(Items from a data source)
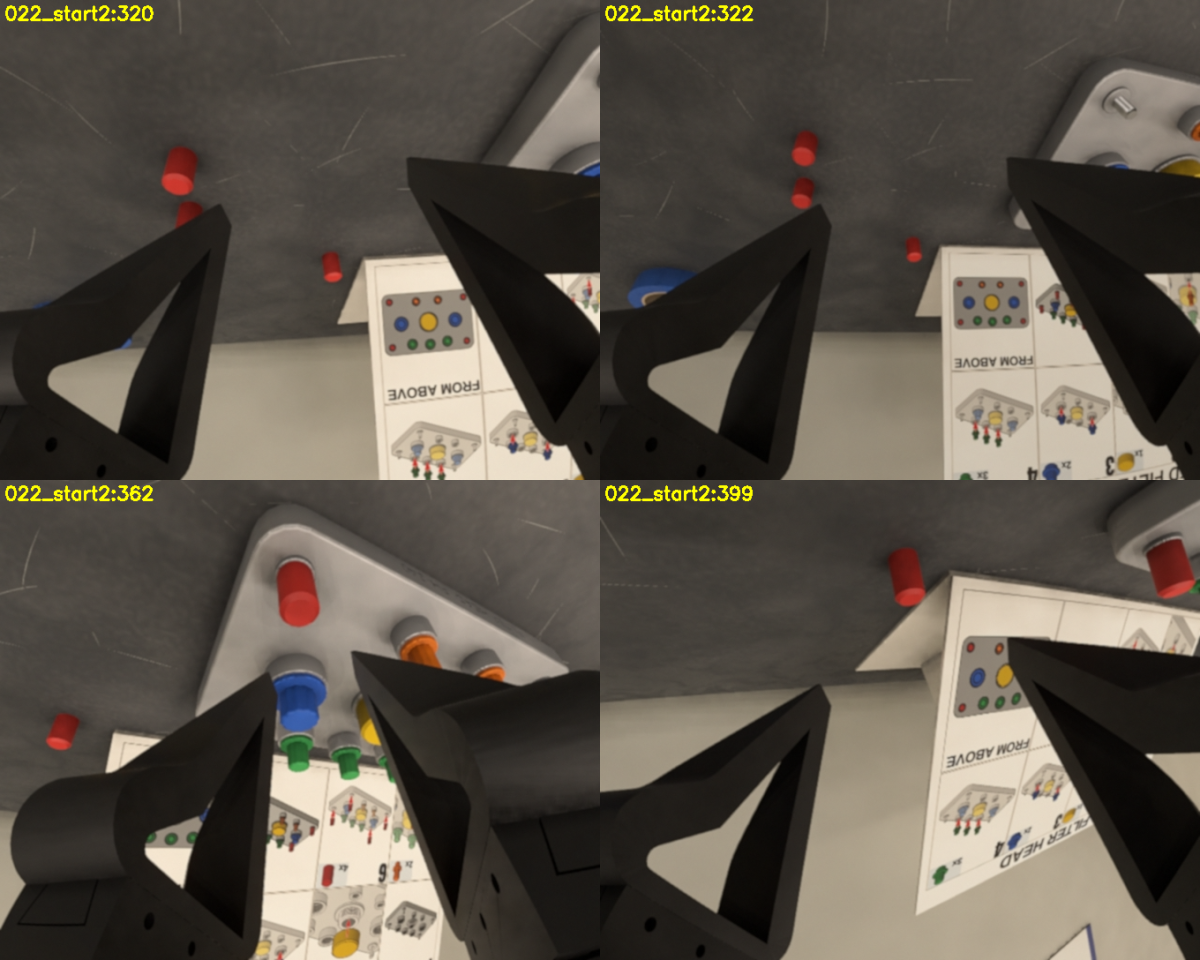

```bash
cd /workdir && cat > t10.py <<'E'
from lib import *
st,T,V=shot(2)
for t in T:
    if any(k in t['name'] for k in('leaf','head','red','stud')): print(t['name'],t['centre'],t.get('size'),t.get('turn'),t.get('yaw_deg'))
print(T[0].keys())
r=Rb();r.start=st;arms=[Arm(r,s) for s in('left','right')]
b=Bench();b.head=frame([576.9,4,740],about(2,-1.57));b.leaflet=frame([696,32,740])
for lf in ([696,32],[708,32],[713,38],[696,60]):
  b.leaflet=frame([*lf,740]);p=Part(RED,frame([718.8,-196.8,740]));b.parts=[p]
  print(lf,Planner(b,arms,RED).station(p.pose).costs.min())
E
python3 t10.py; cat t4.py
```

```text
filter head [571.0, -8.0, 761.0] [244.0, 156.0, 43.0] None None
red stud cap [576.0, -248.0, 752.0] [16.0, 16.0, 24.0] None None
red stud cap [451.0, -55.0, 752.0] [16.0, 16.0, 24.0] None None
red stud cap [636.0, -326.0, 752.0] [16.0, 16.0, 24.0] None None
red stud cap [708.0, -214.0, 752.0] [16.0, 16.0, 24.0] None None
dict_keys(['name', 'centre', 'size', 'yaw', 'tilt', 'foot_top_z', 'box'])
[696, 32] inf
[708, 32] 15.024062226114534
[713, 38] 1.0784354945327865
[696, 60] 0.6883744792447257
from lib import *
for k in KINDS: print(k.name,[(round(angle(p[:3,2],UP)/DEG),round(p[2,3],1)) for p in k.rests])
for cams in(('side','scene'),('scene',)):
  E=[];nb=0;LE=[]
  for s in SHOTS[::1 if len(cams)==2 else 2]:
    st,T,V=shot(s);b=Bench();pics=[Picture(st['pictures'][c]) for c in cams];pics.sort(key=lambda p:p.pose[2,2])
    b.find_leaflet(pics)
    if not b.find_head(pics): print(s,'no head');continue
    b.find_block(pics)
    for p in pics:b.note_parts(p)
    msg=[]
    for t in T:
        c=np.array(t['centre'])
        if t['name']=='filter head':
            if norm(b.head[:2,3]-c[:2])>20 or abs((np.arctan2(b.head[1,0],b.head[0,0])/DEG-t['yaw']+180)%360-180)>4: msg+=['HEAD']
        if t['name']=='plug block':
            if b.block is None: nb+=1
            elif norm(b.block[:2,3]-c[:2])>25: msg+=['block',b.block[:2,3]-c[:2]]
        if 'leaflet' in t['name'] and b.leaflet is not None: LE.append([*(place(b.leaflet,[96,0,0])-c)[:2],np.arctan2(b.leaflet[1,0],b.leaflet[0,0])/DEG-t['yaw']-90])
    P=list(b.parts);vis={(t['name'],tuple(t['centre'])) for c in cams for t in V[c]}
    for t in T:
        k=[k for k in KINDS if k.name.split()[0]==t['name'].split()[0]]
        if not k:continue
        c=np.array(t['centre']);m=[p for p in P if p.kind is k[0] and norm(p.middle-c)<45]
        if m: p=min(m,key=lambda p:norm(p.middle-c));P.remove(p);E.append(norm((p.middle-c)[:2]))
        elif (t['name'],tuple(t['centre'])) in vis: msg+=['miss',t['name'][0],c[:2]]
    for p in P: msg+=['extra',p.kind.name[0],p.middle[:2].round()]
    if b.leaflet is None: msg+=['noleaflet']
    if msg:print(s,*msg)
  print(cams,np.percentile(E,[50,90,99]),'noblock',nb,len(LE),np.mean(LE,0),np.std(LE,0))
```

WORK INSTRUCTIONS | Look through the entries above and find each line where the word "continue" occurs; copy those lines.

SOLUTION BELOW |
    if not b.find_head(pics): print(s,'no head');continue
        if not k:continue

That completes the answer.